再次见到七婶,是堂弟搀扶走上台阶,然后一瘸一拐,缓慢地向我走来!
这是一个冬日暖阳的早晨,有点明媚的阳光,甚至于有点刺眼,有点风和日丽的感觉,真好!
“一去二三里,烟村四五家”。七婶的到来,让我思绪在瞬间翻飞。那是一张黑白照片般略显单调的村子,却又是记忆中挥之不去的别样风景。
“松花酿酒,春水煎茶,”和这样的意景很是般配的一段印记。思绪再次回到记忆中的那个大杂院。
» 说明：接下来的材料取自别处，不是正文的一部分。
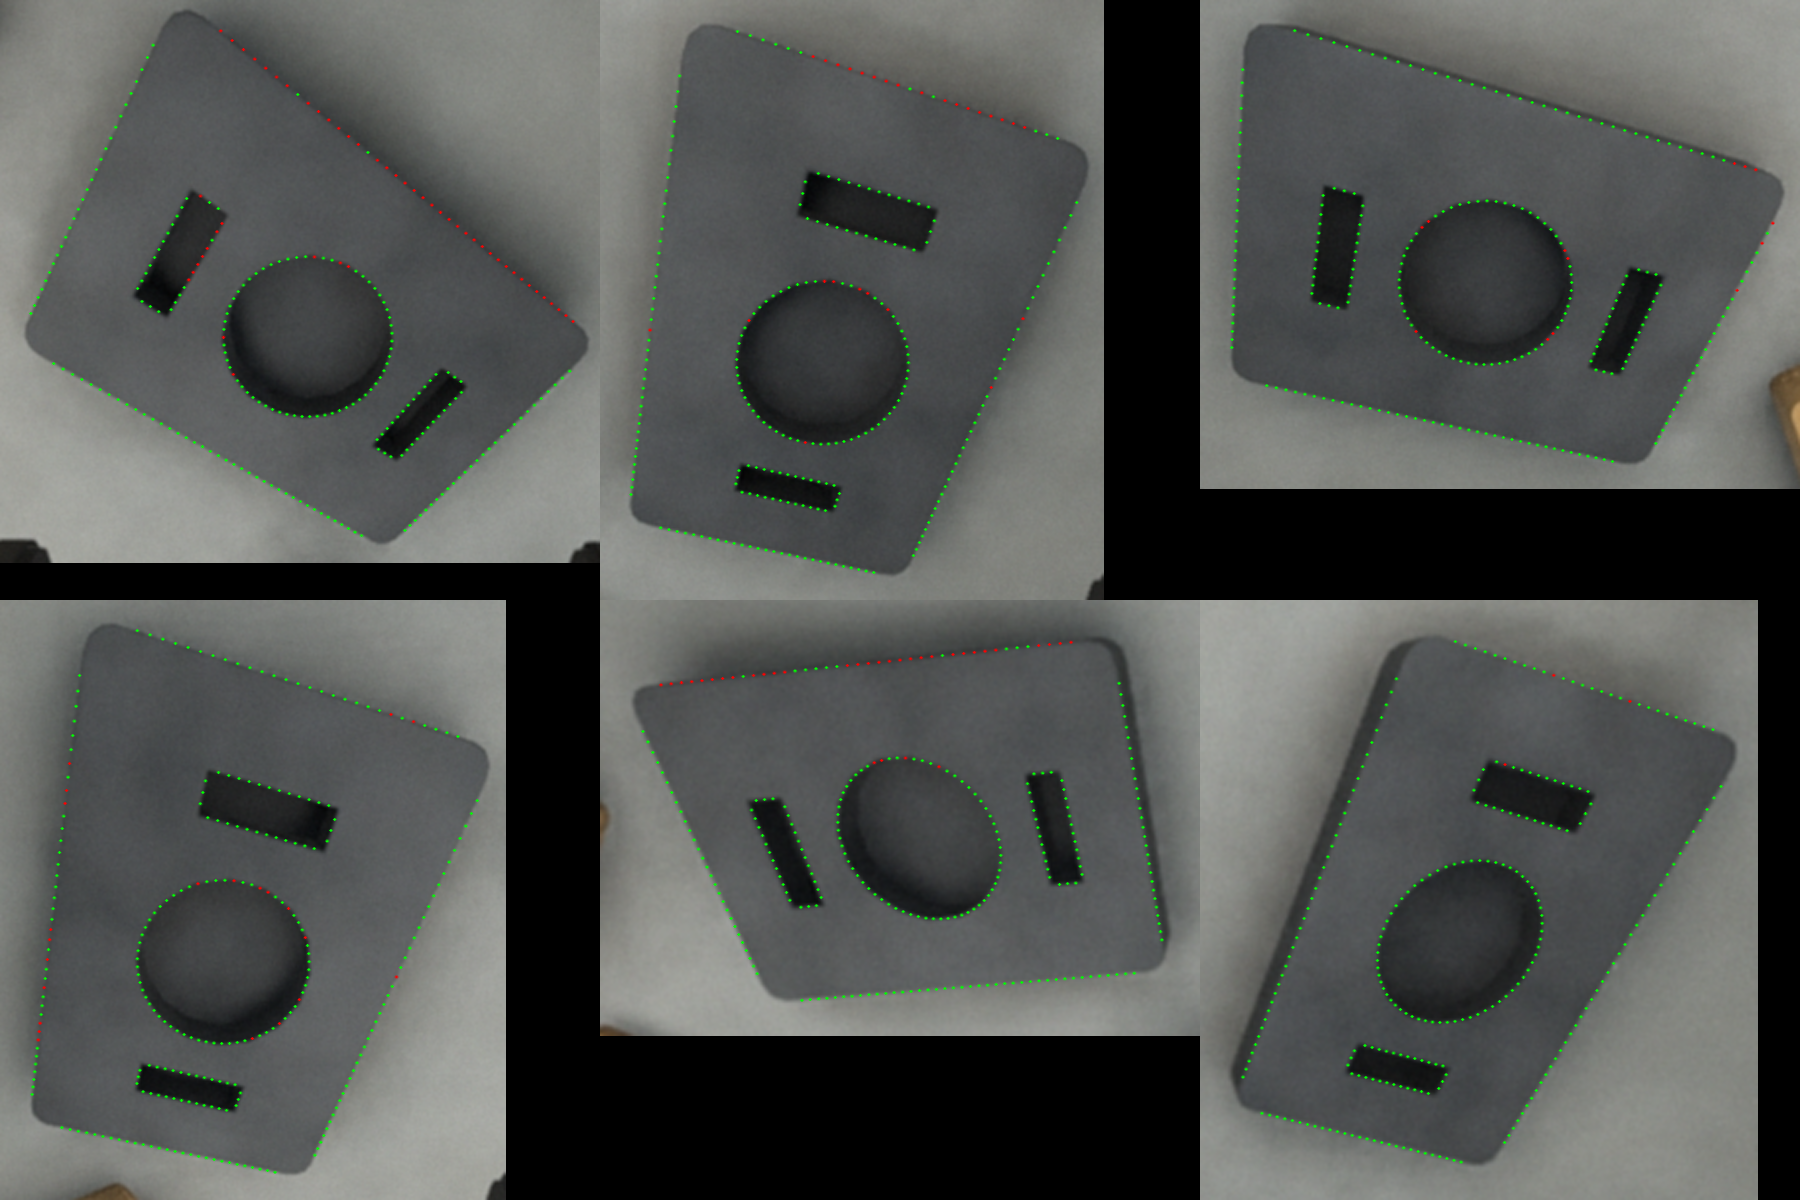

七婶一直是个骄傲的女人,因为七叔是矿上的煤矿工人,也因为七婶接连生了两个儿子,深得奶奶的欢心,所以七婶是奶奶后半辈子的依靠。
我出生时,父母大概已经住到院门外的那个小草房里,草房门外的仡佬里有个大大的窖坑。冬天的太阳早早西斜了,我们的时间大部分浪费在那个窖上。记忆中的奶奶穿一身干净的青色衣服,裹着一双小脚,走起路来有点弱不禁风。而和奶奶的黑色对比,七婶的那些衣服就显得格外亮眼。七叔每次回家,都会带不同花型的花布,七婶手巧,改天就做了花布衫穿在身上,一朵朵小小的花朵,或者是一块绿色的草地上,而或就是一个春天,夏天,盛开在七婶身上……
而那时候,母亲生了我们五个孩子,五个孩子大我们连饭都吃得不太饱。黑色粗布棉衣棉裤是我们整个冬天的主色,臃肿难看,就这还是外婆闲时亲手为我们纺织的。我们每天盯着大门,看着像蝴蝶一样的七婶满面春风的从大门进出。
我们总在盼过年,日子真是过得漫长……
年三十晚上,我们终于穿上花布衣服,套在我们那漆黑的棉袄上面,尽管肥大的棉袄黑边都露在外面,但我们依旧觉得很满意了。
几年后我们盖了新房,六叔,八叔,五叔,几十口人的院落,最后只留下奶奶和七婶一家。随着我们一个个离家上学上班,在奶奶走后,那个大院子只剩下七婶一个人。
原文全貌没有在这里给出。